I found that on my scope a 470Ω resistor eliminates much of the ringing as attached.

Your scope and probe are at the edge of their capabilities. The 5th harmonic will be attenuated by 6dB so you'll never be able to see a 10MHz square wave.

 

Your scope and probe are at the edge of their capabilities. The 5th harmonic will be attenuated by 6dB so you'll never be able to see a 10MHz square wave.

The TBS1052B is a 50 MHZ scope. Not sure what you mean.

 

The TBS1052B is a 50 MHZ scope. Not sure what you mean.

A 10MHz square wave is made up of a sine wave at 10MHz, 30MHz, 50MHz, ... To see a square wave, the scope needs to have the bandwidth for 3+ harmonics. You will always see rounded edges on a 10MHz square wave because your scope and probe don't have sufficient bandwidth.

If your scope and probe weren't designed to be a "system", each will be 3db down at 50MHz. As I mentioned, I found that Tektronix specifies bandwidth for the overall system when you're using a probe intended to be used with a particular scope. In that case, attenuation is only 3dB at the rated system bandwidth.

 

Re the output voltage,
My guess is its a 3v3 ttl output module,
as far as the output is concerned, provided its TTL compatible, the module is compliant,

Re the shape,
that's your termination, or lack there of.

Its not really there, its just how you are measuring and your termination.
Buffering will give you the same result.

 

The TBS1052B is a 50 MHZ scope. Not sure what you mean.

square wave is made out of the odd harmonics,
Typically to see a good square wave, you need at least the 5th harmonic, preferable out to 11th.

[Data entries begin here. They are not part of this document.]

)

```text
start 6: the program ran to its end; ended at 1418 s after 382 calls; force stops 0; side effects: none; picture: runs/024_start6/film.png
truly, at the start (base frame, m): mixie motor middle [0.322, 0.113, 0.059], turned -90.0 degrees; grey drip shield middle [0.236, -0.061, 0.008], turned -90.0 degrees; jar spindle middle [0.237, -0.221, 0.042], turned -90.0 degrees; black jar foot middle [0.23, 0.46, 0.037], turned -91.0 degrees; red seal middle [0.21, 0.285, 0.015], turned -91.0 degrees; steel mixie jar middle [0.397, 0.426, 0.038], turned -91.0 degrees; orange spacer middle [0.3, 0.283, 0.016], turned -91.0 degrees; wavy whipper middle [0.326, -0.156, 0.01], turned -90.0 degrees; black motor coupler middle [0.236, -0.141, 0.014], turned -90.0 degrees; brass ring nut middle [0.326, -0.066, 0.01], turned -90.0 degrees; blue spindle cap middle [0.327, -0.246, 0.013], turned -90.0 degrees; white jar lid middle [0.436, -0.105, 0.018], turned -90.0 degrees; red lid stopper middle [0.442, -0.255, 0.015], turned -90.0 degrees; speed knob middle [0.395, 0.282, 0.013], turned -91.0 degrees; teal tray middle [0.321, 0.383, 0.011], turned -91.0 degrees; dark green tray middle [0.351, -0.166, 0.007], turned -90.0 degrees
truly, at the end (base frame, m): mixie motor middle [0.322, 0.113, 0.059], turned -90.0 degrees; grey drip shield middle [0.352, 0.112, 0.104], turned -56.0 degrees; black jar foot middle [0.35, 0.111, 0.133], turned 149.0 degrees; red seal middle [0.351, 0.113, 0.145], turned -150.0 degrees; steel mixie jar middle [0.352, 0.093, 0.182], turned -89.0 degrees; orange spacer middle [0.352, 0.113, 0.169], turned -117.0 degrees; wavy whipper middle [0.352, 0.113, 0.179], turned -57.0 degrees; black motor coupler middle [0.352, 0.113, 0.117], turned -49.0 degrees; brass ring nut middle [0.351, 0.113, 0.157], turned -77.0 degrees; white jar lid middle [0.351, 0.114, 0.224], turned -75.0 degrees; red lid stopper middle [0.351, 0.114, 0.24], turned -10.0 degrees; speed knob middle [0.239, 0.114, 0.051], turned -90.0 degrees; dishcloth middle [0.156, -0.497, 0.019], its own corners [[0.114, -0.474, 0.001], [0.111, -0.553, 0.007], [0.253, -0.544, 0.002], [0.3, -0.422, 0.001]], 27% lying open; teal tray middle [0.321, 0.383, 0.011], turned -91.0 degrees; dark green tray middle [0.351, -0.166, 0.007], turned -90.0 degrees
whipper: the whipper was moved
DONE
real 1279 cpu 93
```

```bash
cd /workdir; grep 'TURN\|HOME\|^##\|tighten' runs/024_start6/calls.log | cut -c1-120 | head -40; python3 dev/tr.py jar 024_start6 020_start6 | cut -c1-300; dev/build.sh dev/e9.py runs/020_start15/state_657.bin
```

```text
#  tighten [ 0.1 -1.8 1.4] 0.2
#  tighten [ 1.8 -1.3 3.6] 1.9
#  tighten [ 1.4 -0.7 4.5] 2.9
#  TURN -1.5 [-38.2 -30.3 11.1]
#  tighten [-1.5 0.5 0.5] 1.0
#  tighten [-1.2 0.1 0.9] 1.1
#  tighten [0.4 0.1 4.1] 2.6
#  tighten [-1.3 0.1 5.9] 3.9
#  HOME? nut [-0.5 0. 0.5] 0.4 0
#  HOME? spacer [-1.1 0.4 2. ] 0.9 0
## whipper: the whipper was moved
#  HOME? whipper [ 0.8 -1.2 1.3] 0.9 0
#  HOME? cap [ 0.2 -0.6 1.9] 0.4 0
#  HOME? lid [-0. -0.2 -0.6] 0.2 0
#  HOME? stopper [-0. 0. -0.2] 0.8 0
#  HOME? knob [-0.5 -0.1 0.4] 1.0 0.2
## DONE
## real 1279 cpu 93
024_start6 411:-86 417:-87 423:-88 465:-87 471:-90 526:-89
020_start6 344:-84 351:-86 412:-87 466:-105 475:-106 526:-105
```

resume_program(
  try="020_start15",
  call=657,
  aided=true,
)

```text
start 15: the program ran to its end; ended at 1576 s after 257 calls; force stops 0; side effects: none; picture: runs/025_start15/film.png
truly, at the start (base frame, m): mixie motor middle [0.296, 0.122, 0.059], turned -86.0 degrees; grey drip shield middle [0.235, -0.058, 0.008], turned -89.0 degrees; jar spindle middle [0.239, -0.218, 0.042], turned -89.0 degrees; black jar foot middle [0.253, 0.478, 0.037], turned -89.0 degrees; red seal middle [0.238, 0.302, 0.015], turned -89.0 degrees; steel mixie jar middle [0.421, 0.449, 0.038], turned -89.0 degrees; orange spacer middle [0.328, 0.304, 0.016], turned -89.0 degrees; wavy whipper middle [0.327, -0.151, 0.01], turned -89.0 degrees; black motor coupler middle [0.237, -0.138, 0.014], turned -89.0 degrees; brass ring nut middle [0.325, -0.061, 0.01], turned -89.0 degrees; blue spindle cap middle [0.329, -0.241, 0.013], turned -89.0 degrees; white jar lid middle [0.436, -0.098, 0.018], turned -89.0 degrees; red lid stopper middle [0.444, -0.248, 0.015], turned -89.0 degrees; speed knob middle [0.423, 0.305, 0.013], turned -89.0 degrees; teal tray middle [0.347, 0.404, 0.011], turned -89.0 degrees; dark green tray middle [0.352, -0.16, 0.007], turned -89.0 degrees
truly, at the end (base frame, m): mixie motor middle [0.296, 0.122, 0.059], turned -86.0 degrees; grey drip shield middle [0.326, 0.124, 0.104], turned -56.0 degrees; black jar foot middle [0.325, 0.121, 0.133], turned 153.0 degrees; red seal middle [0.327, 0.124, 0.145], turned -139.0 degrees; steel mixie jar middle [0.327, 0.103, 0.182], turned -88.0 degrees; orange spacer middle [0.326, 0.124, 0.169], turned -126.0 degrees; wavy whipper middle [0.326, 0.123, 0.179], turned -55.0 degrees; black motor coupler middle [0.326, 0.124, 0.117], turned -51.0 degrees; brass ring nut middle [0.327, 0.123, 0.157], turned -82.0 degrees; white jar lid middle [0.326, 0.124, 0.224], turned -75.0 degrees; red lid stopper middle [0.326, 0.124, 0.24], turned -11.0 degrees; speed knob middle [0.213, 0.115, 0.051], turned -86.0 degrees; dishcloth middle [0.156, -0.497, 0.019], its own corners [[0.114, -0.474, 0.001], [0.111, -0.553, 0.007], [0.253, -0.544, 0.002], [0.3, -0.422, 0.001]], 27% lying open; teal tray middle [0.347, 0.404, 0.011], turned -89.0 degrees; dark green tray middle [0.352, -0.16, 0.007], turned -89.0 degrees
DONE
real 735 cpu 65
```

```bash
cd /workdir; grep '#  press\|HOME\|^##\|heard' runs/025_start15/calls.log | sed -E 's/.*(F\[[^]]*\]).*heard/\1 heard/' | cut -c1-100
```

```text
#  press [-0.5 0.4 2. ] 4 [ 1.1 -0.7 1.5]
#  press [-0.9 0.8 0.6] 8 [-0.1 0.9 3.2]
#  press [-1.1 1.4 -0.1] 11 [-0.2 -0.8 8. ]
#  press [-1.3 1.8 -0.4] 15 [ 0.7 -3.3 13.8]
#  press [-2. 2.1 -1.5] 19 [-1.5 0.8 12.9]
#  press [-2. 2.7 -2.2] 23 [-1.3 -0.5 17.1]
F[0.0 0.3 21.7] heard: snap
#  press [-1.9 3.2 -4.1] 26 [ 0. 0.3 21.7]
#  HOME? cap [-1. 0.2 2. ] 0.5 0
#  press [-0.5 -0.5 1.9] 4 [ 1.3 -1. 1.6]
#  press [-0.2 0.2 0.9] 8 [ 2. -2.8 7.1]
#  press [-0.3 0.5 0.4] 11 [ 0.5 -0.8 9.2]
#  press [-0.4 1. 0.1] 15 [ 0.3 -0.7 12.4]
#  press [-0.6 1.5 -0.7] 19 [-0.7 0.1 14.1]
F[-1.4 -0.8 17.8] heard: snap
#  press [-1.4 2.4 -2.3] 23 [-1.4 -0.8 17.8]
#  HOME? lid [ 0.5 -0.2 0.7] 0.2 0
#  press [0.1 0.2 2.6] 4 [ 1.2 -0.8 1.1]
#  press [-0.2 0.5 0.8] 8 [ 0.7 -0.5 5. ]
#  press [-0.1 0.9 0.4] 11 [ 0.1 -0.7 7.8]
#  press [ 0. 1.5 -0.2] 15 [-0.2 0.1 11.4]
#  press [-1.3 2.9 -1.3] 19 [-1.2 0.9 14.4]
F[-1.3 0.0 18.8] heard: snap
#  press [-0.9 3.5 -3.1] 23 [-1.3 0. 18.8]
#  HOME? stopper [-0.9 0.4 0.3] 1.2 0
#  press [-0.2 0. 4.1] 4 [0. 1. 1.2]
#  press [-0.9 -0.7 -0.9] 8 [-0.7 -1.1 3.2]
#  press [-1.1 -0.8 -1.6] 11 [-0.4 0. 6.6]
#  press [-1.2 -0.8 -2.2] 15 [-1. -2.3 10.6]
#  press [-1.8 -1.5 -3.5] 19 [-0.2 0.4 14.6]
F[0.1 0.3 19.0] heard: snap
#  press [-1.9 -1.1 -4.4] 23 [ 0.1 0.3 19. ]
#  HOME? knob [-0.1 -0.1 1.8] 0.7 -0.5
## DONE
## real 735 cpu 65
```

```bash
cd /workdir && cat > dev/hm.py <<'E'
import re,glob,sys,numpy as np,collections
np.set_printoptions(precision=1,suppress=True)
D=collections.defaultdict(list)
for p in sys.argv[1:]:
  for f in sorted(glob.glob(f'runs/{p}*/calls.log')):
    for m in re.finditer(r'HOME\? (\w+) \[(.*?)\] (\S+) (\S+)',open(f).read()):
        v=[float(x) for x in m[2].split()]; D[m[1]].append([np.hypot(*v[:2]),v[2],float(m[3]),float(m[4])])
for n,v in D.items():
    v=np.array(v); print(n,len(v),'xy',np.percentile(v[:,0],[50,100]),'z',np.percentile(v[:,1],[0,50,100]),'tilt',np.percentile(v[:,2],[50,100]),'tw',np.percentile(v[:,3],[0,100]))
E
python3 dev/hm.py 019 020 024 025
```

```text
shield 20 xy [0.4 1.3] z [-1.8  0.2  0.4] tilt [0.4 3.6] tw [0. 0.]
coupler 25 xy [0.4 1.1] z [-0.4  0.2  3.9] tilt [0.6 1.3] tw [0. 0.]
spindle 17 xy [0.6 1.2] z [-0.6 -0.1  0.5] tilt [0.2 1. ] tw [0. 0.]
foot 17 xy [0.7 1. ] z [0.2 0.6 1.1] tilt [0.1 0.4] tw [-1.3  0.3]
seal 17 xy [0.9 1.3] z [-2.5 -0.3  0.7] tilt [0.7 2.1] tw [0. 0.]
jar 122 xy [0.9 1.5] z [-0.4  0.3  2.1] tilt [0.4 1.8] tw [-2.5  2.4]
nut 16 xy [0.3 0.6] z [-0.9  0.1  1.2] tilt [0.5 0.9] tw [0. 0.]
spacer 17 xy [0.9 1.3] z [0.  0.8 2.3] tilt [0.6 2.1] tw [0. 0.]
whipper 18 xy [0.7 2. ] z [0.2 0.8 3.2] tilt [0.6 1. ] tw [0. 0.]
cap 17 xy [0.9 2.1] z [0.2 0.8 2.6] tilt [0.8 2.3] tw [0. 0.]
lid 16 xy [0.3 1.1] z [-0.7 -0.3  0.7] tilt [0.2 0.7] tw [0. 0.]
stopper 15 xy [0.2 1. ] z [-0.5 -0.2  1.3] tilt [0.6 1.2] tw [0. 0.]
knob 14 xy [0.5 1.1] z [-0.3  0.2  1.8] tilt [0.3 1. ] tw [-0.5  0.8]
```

https://en.wikipedia.org/wiki/Square_wave

 

square wave is made out of the odd harmonics,
Typically to see a good square wave, you need at least the 5th harmonic, preferable out to 11th.

https://en.wikipedia.org/wiki/Square_wave

Thanks Andrew

 

Why has no one mentioned this.
The use of breadboard for high frequency circuits is just not recommended. the capacitance between the "tracks" is staggeringly high and at the frequencies you are using makes a large different to the performance of your circuit.
Try strip board for at least the higher frequency part. Or the old favorite of the dead bug technique.
I think most of your problems will go away
Then you need to transfer this to a well designed PCB

 

Why has no one mentioned this.
The use of breadboard for high frequency circuits is just not recommended. the capacitance between the "tracks" is staggeringly high and at the frequencies you are using makes a large different to the performance of your circuit.
Try strip board for at least the higher frequency part. Or the old favorite of the dead bug technique.
I think most of your problems will go away
Then you need to transfer this to a well designed PCB

mentioned many times in the post, i.e post #4. et all.

 

hI,
Please note the TS has been Banned from the AAC site.
E

 

Why has no one mentioned this.
The use of breadboard for high frequency circuits is just not recommended. the capacitance between the "tracks" is staggeringly high and at the frequencies you are using makes a large different to the performance of your circuit.

Stray capacitance isn't that staggeringly high and the portion of the OP's circuit that operates at 10MHz is localized. After the first divider, it's down to 1MHz and parasitic effects will be an order of magnitude lower.

 

I did a test with the circuit I breadboarded. The nodes that would have the most parasitic capacitance would be between the input and output of the inverter, so I put a 22pF cap in parallel with the feedback resistor. Extra capacitance from the input to ground wasn't relevant. The phase shift cap is sometimes larger; I used 22pF because it was handy.

There was no significant effect. Doubling the capacitance from the input to ground also had no significant effect.